從這個角度看,文藝界是“虛妄”或者“非真理”的重災區。這個領域充滿了輕視現實、非實證、空談玄談、貌似宏大卻不著邊際不切實際以至不知所云、用誇大其辭的非理性煽情話語把很多東西神秘化……從這個角度看,這個領域的遊戲、謊言、謬論很多。而且,當用科學、實證的精神來看時,發現很多東西其實很簡單很明瞭,很容易分辨。但恰恰就是實證精神以及普通人的常識,要讓文藝界的人意識到這一點時,很難。
關於實證精神的“去神秘化”,比如“天人合一”,詞彙是非常宏大而神秘的,讓人乍聽不明就裏但又感覺很重,容易因其表皮的宏大神秘而讓人暈頭轉向。但從實證的角度看,其實是一個最初級的常識:自然規律是不以人的意志為轉移的,人要順應自然規律。比如“天道”,其實從科學角度,就是“自然規律”。

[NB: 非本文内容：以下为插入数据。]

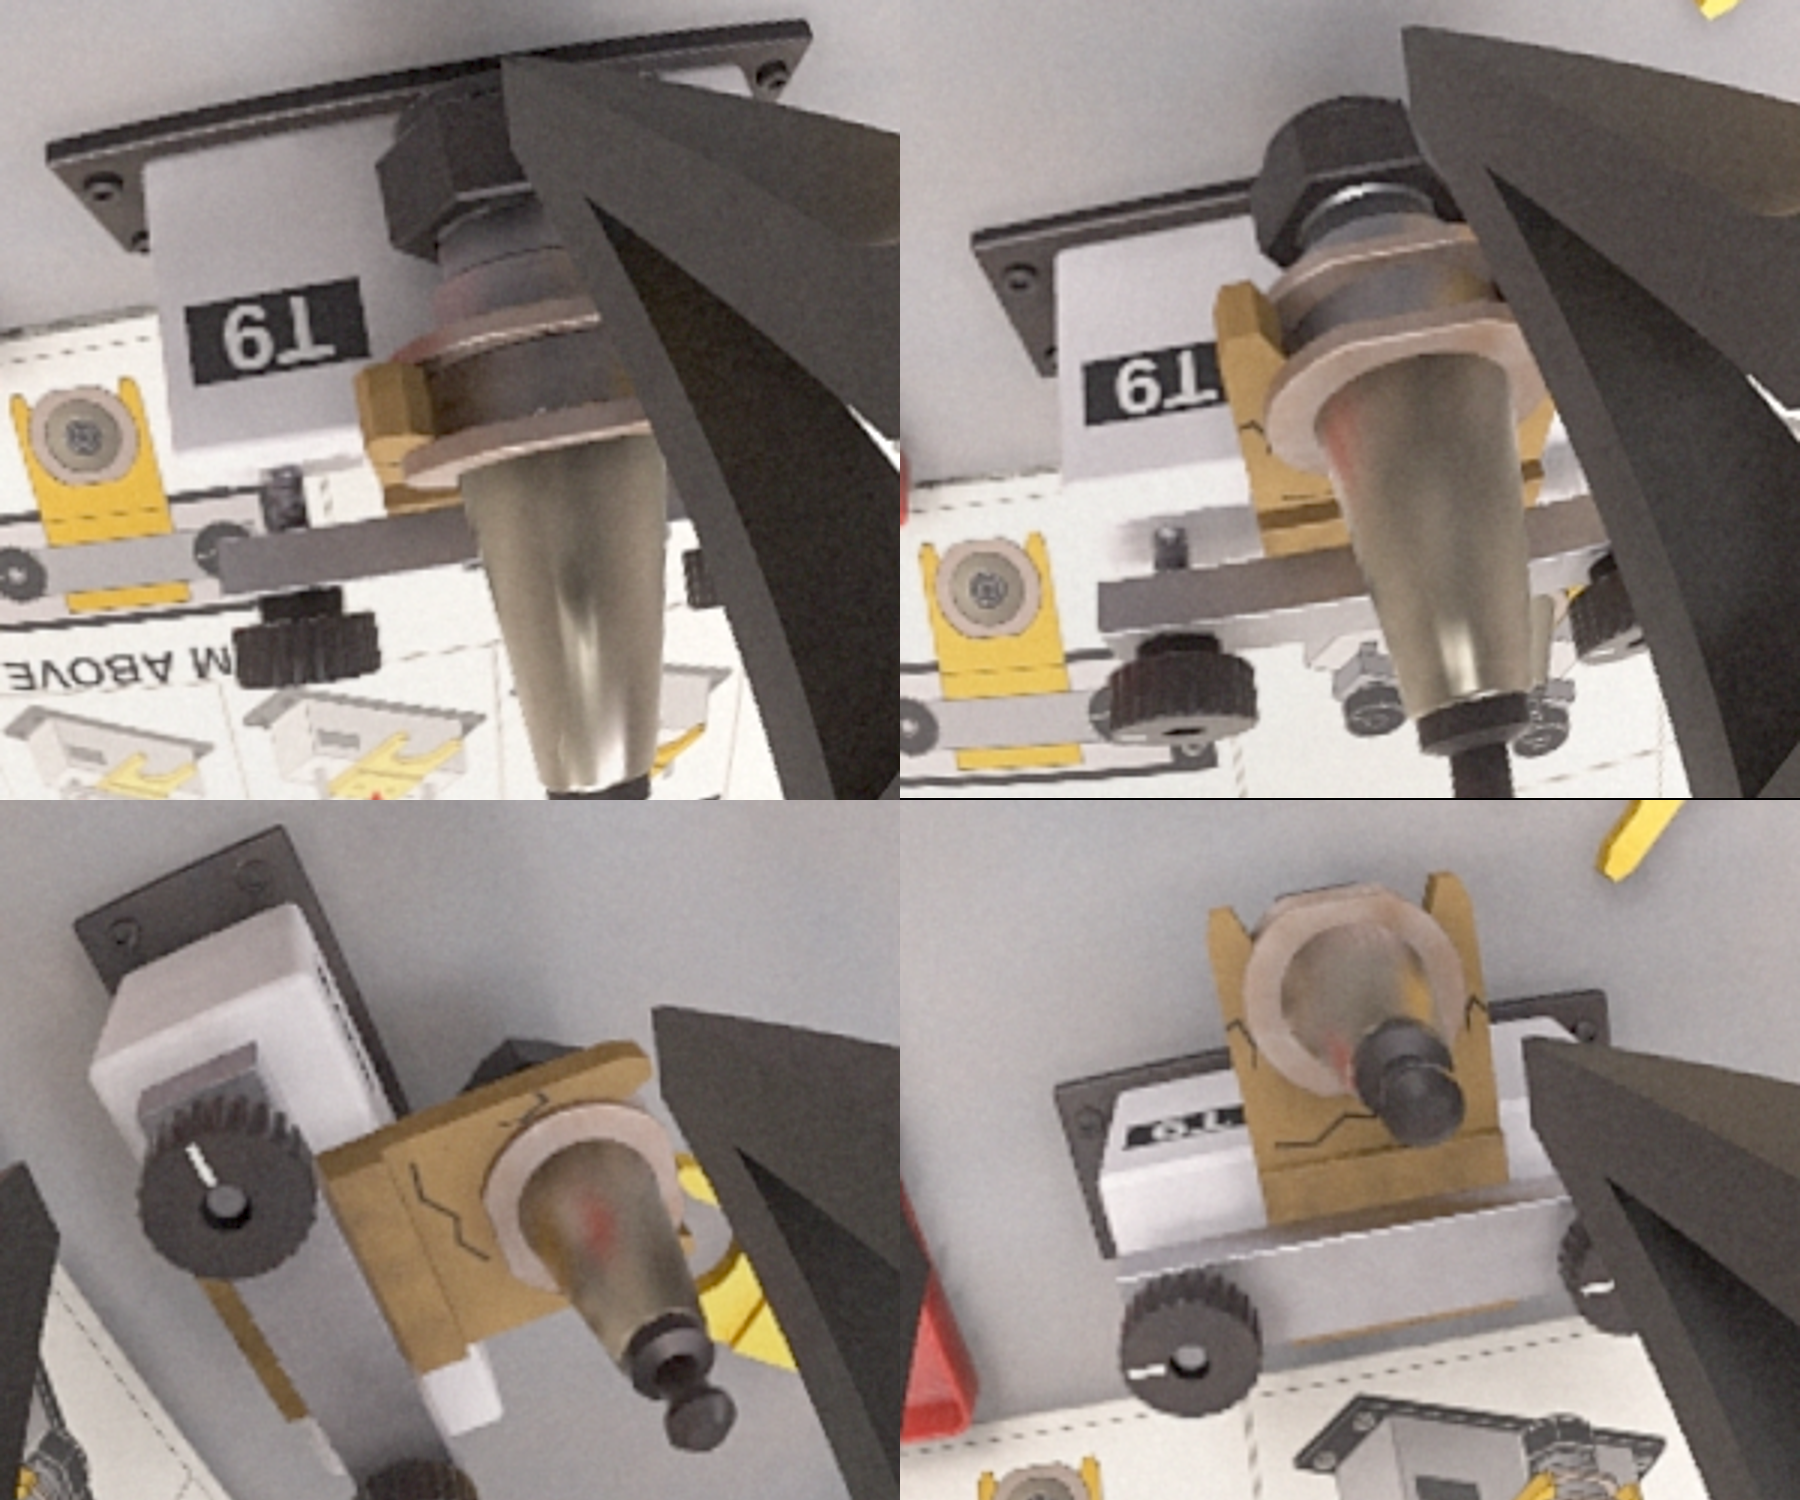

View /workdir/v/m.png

現在我常常從藝術圈聽到如此論斷:中國傳統文化精髓可以矯正西方文化,把人類從西方文化所造成的困境和厄運中解救出來。問題是:這個精髓是指什麼?西方文化又是指什麼? 如果連這兩個問題都説不清楚,如何得出如此確切的這種論斷?
我認為,只有人在現實中所遭遇的“問題”,才是本體。可以説面對某些具體問題時,中國人和別國人的應對態度和解決方式不同。這個角度,是可以大致談的。把中國人和別國人本質化,卻忘了首先都是人,而且在全球化的現實中有些問題是需要共同面對的。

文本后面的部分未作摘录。